You're no longer out of eggs.
What - the carton's empty? Wait a few hours. Trot down to the coop, and lift up Mrs. Broody. (One of our chickies is currently trying to hatch something - anything.) Invariably, there's a fresh, warm egg -- or two or three -- underneath, just waiting for use.
An extra bonus: If you don't wash them, fresh-laid eggs have a natural coating that keeps them good, even if they sit on the counter for days. In fact, some people advocate never putting them in the frig in the first place! Brits apparently do not refrigerate their eggs. The American Egg Board, on the other hand, disagrees with this stance, saying you shouldn't keep them out longer than a few hours. (Tell that to Mrs. Broody, who would cheerfully sit on them all day, if we'd let her.)

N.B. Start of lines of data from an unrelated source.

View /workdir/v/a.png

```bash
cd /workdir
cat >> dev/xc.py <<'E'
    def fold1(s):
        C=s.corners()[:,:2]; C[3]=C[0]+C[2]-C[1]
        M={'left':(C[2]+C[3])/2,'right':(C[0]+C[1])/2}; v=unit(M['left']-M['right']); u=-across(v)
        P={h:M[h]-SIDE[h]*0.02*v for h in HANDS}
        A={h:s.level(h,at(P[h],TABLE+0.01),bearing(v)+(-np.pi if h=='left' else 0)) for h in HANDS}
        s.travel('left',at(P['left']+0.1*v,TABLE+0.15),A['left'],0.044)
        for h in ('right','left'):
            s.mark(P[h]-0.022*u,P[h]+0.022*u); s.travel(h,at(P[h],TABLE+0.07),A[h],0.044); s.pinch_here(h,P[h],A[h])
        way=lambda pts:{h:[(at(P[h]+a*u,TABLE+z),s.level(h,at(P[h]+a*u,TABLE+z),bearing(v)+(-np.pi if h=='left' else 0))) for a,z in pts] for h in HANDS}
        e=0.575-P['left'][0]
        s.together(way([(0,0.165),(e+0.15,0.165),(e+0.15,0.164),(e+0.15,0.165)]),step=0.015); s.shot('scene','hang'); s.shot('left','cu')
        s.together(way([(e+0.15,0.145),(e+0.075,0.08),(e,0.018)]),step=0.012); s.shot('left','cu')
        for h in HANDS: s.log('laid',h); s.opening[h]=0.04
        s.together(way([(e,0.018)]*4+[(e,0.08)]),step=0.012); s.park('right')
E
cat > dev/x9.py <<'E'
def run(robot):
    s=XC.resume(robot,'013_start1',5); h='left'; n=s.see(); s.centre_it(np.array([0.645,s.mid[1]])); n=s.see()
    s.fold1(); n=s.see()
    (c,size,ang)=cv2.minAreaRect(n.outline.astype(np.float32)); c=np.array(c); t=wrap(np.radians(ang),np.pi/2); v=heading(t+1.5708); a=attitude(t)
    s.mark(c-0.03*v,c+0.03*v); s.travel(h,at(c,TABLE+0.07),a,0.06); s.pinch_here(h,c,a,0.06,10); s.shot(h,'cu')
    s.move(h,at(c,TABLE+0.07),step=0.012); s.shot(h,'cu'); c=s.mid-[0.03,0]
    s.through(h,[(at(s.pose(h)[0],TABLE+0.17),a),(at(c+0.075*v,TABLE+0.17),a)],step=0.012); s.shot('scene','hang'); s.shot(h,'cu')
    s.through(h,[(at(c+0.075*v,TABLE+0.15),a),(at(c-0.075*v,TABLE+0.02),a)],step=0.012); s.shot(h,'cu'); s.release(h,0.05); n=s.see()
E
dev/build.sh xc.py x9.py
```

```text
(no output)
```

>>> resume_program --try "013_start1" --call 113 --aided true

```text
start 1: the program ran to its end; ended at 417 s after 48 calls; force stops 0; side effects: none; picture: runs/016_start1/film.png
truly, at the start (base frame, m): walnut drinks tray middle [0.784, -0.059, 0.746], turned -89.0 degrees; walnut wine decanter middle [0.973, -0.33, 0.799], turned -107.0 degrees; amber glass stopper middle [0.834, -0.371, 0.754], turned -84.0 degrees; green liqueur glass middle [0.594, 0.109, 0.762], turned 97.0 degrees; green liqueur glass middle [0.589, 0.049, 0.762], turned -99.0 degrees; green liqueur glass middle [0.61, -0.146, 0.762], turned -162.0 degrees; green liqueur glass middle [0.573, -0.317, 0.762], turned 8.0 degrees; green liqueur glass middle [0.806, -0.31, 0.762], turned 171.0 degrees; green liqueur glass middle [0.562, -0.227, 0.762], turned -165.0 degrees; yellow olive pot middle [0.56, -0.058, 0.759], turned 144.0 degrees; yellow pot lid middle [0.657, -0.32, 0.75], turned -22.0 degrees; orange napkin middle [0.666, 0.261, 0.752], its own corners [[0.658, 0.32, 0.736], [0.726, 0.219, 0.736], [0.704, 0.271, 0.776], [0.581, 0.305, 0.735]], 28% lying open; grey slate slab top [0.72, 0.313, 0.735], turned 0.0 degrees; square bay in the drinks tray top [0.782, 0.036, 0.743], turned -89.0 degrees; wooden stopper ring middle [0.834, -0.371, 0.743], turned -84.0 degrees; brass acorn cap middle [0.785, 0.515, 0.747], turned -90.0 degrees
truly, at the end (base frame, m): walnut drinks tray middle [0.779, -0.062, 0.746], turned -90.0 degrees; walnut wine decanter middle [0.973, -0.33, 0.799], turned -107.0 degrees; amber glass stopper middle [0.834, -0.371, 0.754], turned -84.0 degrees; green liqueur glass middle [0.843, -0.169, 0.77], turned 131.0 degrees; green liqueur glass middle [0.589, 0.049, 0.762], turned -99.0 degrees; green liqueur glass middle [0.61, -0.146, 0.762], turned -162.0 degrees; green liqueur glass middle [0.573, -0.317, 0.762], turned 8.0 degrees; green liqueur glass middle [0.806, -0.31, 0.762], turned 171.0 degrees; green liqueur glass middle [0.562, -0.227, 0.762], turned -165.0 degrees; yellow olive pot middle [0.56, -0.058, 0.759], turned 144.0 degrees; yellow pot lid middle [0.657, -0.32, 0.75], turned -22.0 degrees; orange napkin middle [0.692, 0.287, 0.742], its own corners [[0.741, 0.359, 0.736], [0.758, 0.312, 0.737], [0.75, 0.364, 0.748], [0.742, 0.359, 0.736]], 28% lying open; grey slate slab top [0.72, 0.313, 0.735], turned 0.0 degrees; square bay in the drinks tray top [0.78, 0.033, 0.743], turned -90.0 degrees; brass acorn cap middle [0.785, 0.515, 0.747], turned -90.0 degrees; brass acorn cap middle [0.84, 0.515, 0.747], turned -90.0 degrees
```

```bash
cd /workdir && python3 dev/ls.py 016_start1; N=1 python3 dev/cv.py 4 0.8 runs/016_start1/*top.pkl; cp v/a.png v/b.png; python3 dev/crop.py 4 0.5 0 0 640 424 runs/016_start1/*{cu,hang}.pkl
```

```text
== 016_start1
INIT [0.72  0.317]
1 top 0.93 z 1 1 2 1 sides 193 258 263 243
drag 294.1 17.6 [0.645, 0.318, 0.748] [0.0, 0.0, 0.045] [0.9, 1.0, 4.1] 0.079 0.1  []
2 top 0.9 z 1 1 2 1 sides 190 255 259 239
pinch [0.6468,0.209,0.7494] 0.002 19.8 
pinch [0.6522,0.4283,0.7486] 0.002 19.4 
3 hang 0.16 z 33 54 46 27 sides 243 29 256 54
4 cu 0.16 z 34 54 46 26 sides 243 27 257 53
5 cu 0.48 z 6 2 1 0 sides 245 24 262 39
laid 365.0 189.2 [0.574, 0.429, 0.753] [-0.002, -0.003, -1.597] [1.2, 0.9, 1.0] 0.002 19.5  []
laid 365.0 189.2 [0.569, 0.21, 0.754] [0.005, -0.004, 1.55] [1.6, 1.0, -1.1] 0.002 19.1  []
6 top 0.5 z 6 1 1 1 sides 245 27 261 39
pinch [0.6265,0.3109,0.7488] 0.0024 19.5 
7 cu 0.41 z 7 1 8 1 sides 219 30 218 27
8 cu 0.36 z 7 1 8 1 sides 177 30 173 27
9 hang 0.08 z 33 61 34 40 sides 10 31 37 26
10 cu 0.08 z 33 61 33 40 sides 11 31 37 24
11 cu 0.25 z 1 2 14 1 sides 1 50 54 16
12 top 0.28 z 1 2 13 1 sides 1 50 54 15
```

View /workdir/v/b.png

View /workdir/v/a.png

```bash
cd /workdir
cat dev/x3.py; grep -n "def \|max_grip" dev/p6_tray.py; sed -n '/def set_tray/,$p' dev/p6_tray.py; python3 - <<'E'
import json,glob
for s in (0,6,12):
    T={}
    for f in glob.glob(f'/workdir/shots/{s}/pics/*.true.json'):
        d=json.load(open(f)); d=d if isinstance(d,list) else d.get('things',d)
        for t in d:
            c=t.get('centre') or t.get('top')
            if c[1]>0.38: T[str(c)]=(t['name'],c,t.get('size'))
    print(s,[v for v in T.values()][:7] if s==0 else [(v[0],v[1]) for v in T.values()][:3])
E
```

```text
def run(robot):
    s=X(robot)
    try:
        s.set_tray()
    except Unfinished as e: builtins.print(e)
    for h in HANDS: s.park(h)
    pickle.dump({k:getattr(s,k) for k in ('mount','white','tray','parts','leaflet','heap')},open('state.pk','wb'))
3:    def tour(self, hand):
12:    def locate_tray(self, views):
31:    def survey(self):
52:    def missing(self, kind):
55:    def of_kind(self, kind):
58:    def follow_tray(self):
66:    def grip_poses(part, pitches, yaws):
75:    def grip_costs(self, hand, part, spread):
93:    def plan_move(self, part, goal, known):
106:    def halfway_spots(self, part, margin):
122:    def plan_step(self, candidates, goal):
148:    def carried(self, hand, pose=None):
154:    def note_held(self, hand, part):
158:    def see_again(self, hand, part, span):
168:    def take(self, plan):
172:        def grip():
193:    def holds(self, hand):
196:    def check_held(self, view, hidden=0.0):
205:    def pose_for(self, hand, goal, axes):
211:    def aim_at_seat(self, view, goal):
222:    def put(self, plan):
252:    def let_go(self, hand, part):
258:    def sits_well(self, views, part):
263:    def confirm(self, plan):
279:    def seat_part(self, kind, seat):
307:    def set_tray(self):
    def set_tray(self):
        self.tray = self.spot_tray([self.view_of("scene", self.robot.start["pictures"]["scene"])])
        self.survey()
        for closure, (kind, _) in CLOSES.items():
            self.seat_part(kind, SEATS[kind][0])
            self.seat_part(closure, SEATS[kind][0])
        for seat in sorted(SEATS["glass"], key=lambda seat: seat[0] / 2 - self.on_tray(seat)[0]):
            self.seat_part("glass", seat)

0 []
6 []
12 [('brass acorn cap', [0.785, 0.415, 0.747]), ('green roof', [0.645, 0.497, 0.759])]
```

We sell enough eggs for the chickies to pay for their own keep. Other than that, a bowlful of hen fruit are around for experimenting. One good dish was this morning's breakfast:
FRIED EGGS w/BACON - AND CHEESE GUYS*
(*the family name for quesadillas)
You'll need 1/4 - 1/2 pound of bacon, an egg or two plus three corn tortillas for each person, and a handful of cubed cheese.
Start the bacon frying in a skillet up-top, and turn the oven on to 450 degrees. Once the bacon is browned, push it to the outer edges of the skillet, and carefully crack the eggs into the middle. Salt and pepper, then add a few tablespoons of water and cover.
By this time, the oven should be heating nicely. Sprinkle a few cubes of cheese on each tortilla, then slide the cookie sheet into the oven.
Make the coffee and set table. By the time you're done (7-10 min.), the eggs should be firm and set, and the cheese guys bubbling. To eat: put a scoop of egg and bacon on the tortilla, shovel on some salsa, and fold in half. Let the blend of hot and cool make your mouth a very happy place.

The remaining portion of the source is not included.